Researchers from Baylor College of Medicine, Houston, Texas removed both copies of a gene called Prss50, which encodes an enzyme called Protease Prss50. Although the mice did produce sperm, the sperm had abnormal morphology, including bent, multiple, or missing tails. The male mice lacking both copies of Prss50 were severely subfertile.
During the process of healthy sperm development, certain genes are switched on and off periodically, allowing the sperm to mature. However, in mice lacking the Prss50 genes, this process appears to be disrupted. Instead, the early-development genes that should be switched off, have been incorrectly turned on.
Publishing their findings in the journal Development, Dr Jorgez stated that 'the untimely activation of those genes is disrupting normal sperm development'.
As well as being important for sperm development in mice, Prss50 was found to be highly active in human testes too, suggesting Prss50 may have a role in human fertility.
In humans, infertility can affect approximately one in ten men. Of the men Dr Jorgez and her team studied, around 5 percent had dysfunctional Prss50 genes. Men with two dysfunctional copies of the Prss50 gene were infertile. Conversely, men that have one functional copy of Prss50 were fertile.

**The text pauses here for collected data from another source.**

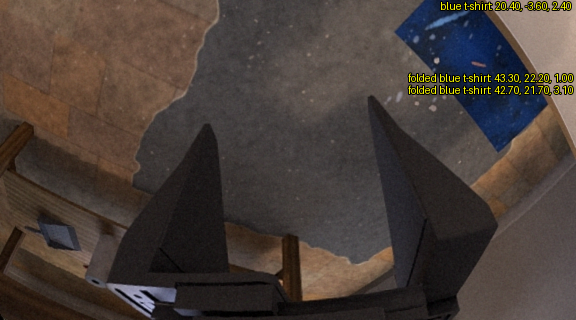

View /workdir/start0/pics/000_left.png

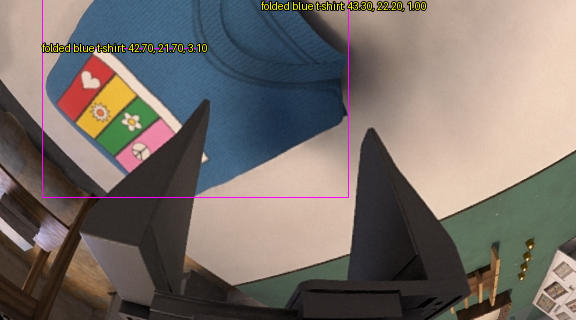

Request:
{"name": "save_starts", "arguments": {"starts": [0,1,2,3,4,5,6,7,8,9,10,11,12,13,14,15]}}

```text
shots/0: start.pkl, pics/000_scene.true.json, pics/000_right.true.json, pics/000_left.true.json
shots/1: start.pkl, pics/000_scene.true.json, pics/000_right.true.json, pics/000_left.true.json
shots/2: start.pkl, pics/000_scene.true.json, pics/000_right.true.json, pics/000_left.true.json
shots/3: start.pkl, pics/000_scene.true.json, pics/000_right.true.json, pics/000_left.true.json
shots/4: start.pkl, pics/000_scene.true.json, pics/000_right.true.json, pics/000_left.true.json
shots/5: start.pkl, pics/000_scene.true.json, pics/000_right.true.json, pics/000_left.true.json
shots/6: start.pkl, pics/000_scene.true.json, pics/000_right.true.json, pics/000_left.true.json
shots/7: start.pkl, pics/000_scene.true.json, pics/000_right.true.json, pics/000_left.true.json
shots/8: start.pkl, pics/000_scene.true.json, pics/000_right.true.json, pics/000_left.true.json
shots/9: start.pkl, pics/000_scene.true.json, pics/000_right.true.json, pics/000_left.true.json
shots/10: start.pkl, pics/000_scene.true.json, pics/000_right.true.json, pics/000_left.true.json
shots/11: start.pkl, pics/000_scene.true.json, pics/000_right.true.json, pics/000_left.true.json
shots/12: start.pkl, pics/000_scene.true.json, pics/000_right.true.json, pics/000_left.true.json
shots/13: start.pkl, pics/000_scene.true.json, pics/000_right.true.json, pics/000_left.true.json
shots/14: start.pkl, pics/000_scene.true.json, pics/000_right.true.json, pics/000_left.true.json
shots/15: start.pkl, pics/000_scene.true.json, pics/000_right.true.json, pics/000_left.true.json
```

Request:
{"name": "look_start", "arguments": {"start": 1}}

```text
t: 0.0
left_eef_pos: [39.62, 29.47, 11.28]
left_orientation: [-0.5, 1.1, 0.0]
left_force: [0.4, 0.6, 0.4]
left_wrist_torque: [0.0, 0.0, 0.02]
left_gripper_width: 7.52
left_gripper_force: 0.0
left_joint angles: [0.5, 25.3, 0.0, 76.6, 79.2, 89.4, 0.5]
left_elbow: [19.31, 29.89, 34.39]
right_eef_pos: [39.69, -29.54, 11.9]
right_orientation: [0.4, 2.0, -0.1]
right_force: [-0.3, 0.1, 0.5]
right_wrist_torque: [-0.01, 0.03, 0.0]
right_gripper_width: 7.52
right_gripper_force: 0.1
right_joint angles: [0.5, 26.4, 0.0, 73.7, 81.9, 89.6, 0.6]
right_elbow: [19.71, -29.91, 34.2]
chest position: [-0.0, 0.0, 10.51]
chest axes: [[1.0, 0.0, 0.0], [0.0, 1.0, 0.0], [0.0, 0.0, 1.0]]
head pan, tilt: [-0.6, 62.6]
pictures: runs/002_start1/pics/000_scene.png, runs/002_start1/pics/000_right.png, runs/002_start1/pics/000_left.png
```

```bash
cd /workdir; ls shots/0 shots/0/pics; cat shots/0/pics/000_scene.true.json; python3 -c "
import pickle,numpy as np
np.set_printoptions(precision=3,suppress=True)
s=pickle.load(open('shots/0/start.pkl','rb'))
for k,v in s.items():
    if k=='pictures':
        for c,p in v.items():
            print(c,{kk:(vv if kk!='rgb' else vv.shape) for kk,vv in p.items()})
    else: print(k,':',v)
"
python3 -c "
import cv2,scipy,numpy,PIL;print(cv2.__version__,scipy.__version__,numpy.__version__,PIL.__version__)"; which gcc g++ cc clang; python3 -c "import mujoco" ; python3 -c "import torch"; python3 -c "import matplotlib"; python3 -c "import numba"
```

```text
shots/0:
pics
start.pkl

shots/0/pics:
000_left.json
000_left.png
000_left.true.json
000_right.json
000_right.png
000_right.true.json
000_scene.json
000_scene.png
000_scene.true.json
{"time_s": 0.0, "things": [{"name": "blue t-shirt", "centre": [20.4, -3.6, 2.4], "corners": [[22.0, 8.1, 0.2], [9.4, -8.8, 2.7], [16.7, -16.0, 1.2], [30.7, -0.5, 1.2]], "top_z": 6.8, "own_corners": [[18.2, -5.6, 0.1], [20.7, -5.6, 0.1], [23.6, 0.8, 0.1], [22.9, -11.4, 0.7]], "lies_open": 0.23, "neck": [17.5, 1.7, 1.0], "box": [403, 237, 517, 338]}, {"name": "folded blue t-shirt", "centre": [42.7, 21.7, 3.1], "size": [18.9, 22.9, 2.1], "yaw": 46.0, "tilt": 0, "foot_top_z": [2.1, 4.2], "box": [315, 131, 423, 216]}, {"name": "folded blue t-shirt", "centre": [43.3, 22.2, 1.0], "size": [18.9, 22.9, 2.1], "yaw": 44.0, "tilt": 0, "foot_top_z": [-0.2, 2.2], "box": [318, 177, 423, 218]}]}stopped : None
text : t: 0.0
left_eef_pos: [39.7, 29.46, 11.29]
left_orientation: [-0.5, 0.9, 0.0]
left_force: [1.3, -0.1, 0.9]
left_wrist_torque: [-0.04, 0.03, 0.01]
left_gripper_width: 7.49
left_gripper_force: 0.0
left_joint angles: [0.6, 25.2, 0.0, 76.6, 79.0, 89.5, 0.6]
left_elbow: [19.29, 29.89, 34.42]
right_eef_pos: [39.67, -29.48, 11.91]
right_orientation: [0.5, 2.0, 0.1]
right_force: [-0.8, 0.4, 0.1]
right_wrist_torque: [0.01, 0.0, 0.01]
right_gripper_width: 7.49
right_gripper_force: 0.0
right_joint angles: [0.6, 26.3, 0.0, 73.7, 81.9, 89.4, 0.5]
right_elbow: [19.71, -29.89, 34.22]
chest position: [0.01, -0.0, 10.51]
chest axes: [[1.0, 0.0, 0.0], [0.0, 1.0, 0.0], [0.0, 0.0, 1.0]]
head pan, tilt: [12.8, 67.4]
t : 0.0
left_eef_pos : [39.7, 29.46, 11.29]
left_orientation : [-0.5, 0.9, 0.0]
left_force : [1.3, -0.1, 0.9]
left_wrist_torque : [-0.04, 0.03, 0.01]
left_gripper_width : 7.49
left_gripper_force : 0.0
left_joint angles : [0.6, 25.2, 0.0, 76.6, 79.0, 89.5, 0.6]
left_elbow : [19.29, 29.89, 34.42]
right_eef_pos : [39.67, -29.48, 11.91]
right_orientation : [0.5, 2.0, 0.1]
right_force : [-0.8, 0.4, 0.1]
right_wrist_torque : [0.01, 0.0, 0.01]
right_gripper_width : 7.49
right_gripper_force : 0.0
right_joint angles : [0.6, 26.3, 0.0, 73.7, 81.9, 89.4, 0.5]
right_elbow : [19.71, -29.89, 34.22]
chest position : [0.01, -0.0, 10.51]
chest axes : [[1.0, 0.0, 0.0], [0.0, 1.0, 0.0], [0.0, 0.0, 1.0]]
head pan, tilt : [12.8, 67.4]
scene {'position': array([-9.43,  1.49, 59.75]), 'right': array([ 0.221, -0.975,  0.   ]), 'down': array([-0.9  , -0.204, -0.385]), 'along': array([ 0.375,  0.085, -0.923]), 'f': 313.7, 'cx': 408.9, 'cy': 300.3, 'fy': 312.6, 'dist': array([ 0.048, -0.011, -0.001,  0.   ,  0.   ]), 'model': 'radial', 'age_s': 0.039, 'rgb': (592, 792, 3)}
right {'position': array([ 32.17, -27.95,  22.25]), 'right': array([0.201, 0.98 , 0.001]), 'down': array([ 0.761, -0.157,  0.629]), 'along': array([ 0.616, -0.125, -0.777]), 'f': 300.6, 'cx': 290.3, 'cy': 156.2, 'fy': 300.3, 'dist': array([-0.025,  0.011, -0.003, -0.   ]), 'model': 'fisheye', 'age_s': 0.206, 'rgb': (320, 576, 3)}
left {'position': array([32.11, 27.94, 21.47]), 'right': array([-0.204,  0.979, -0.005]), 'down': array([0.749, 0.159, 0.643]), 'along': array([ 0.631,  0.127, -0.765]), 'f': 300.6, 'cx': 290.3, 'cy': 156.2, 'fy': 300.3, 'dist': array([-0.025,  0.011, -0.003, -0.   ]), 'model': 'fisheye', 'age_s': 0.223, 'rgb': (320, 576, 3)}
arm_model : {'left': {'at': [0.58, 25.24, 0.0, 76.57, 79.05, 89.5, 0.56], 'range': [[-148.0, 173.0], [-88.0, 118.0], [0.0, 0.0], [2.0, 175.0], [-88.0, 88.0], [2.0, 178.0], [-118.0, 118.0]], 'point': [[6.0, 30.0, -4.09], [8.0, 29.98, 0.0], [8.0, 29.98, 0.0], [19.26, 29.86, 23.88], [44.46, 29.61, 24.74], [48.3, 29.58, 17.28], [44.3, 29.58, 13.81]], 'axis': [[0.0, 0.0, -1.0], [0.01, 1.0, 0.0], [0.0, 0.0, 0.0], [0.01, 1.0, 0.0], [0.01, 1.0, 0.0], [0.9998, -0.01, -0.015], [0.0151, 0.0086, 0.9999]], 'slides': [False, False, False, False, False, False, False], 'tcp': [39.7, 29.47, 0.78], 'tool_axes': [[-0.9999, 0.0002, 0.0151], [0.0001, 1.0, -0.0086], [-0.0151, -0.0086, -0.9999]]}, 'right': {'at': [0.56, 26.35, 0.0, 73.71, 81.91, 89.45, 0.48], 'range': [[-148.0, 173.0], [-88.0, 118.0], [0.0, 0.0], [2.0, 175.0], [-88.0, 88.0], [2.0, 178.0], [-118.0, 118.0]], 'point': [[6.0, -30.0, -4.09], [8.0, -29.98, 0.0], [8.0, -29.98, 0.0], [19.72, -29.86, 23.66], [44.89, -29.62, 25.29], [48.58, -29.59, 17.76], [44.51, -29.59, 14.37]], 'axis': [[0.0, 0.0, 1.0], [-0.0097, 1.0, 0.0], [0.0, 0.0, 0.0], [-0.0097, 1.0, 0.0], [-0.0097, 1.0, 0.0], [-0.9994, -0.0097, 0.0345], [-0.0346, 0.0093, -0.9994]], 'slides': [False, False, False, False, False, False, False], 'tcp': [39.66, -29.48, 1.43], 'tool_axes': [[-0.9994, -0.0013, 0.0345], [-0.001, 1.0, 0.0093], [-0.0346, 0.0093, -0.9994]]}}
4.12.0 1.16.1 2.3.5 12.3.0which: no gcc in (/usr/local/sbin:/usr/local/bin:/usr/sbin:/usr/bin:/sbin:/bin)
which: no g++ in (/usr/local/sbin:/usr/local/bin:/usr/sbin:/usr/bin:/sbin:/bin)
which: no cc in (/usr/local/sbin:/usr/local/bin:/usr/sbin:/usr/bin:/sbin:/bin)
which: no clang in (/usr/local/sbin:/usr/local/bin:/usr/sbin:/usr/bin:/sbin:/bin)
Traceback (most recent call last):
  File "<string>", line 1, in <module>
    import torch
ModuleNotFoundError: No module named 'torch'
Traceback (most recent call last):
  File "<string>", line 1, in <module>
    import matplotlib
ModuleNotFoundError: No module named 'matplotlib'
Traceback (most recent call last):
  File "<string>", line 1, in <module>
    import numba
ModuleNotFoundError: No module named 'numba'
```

Previous studies have often focused on the sperm head's role in infertility, not the tail. In the mice lacking Prss50, the sperm heads were generally unaffected. Notably however, the authors did find a very rare type of abnormal sperm occurring in 1 percent of cases; a head attached to either end of a single tail. This type of sperm abnormality has not been seen in humans, but the authors do not discount that this could exist.
The authors envisage that understanding the genes responsible for healthy sperm will help with diagnosis and informing treatment. 'Our findings are a step towards identifying a panel of genes to screen for male infertility' said Dr Jorgez.